Gull Bay First Nation Election Appeal Dismissed

Gull Bay First Nation is 175kms North of Thunder Bay.
Gull Bay First Nation is 175kms North of Thunder Bay.
Gull Bay First Nation is 175kms North of Thunder Bay.
Gull Bay First Nation is 175kms North of Thunder Bay.

GULL BAY FIRST NATION – In a Registered Letter sent out to all candidates dated June 28, 2015 from Aboriginal Affairs and Northern Development Canada (AANDC) Policy Development and Coordination Branch, Director General Perry Billingsley outlined that the appeal in regards to the results of the GBFN general election held January10. 2015 was dismissed and, as such, the results stand.

“AANDC has concluded that, based on the examination of all particulars and documents filed in connection with the notice of appeal, and on the balance of probabilities, there were no contraventions or violations of the Indian Act or the Indian Band Election Regulations (IBER) that might have affected the results of the election,” stated Billingsley.

AANDC’s letter addresses point-by-point the eleven allegations put forward to the Department by GBFN member Mary Poile in her affidavit made in ‘good faith and for no improper purpose’ sworn on February 20th. Oddly enough, one of the false claims made by Mary Poile was that she did not witness the Electoral Officer examining the ballot box to ensure it was empty.

“The information submitted in connection with the appeal reveals that, immediately before the poll opened, the Electoral Officer indeed examined the ballot box in front of witnesses, and found it to be empty. The box was then sealed.
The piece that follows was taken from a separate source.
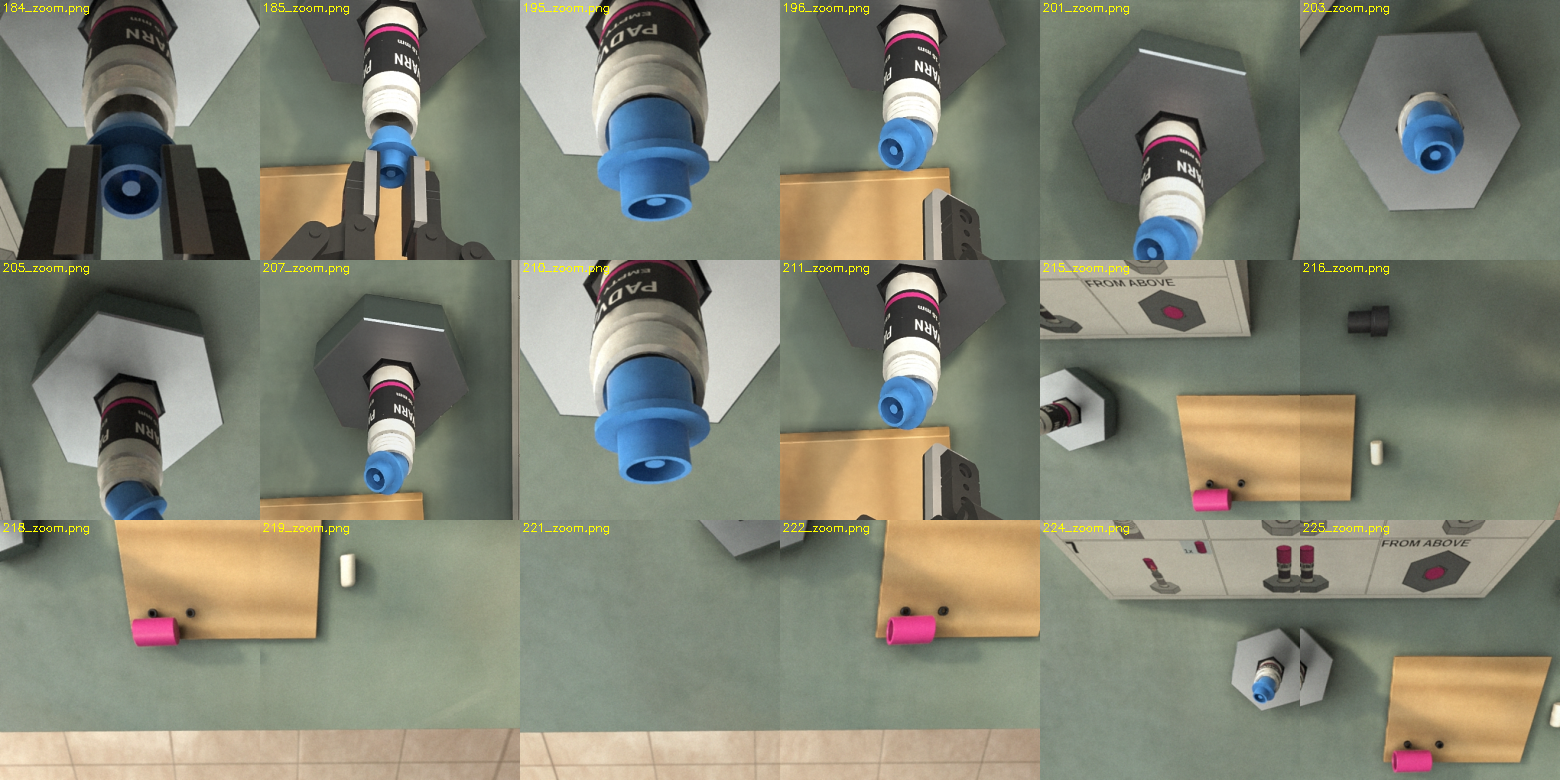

This is further confirmed by the declaration found in the election materials, called the Opening Poll form, which was signed by the Electoral Officer, Deputy Electoral Officer and Mary Poile,” wrotes Billingsley.

“Gone are the days when members who perceive themselves to be on the ‘losing’ side of election results simply file fabricated and fraudulent statements with AANDC to impede the governance mechanism and obstruct operations of their own Nation thereby negatively impacting all members,” states Chief Wilfred King. “Sadly, every time they lose, the opposition here in Gull Bay carries out its seemingly regular practice in the submission of a frivolous and vexatious appeal to AANDC. It only serves to hurt the people they claim they want to govern by shortening the mandate of office thereby handcuffing a legitimate Council from conducting business vital to the community, and planting the seed of doubt in the minds of industry/business partners to as to whether or not they are dealing with the legitimate FN leaders at the negotiation tables and in partnership agreements.”

King goes on to describe the current two-year term of office under the Indian Act as too short and prohibitive. “This appeal has encouraged Gull Bay leadership to explore opting into the new federal legislation First Nations Elections Act that sees the mandate of FN leaderships extended to four-year terms . With a longer mandate, similar to that of provincial and federal governments, FN communities can offer greater certainty and stability to potential project partners and operate within realistic timelines to see proposals evolve from concept development and to the implementation stage. With clearer criteria, members will be presented with ballots that name more truly committed candidates .”

GBFN Council will now legally and operationally evaluate the ramifications of Ms. Poile’s numerous false and misleading allegations contained within her sworn statement and assess the potential damages to the First Nation associated with the loss of 25% of the mandated term of the current Chief and Council’s office in regards to missed opportunities of economic development proposals, capital infrastructure projects, social welfare and service programming to members of the community .

Chief King is back to work in Gull Bay First Nation
Chief King , Gull Bay First Nation

“I am eager to get on with picking up negotiations where Iwas forced to leave off – specifically on the five outstanding claims; (1) larger land base, (2) timber, (3) highway expropriation and (4) Ontario and (5) Canada’s responsibilities relative to the community’s grievances in regards to OPG past hydro­ electric development which forever changed the landscape and people of GBFN,” says King.

King expresses, “With the completion of this election appeal process, I trust that the few remaining opposition members can finally come to accept the clear and unequivocal endorsement won by me and my Council. Governing our Nation at this particular moment is more serious and critical than any other time in our history, for reasons of which our members are acutely aware. I am firm in my commitment to do the hard work, stand the difficult line, and carry out the advocacy necessary to
steer our Nation in a sustainable, mutually beneficial manner. I do so on behalf of all GBFN Citizens – no matter where their political allegiances may rest.”

Kiashke Zaaging Anishinaabek – Gull Bay First Nation Chief and Council intends to continue with activities that support the assertion of their Aboriginal and Treaty Rights as they move in a direction towards the ultimate achievement of their own autonomy through the formation of Self-Government.

“I will continue to be a vocal proponent of Indigenous Sovereignty and an ardent champion of Treaties as legally binding agreements. Council carries on with the promotion of our agenda which is solely based on the protection of our Traditional Territory and the promotion of our Citizens,” King stated.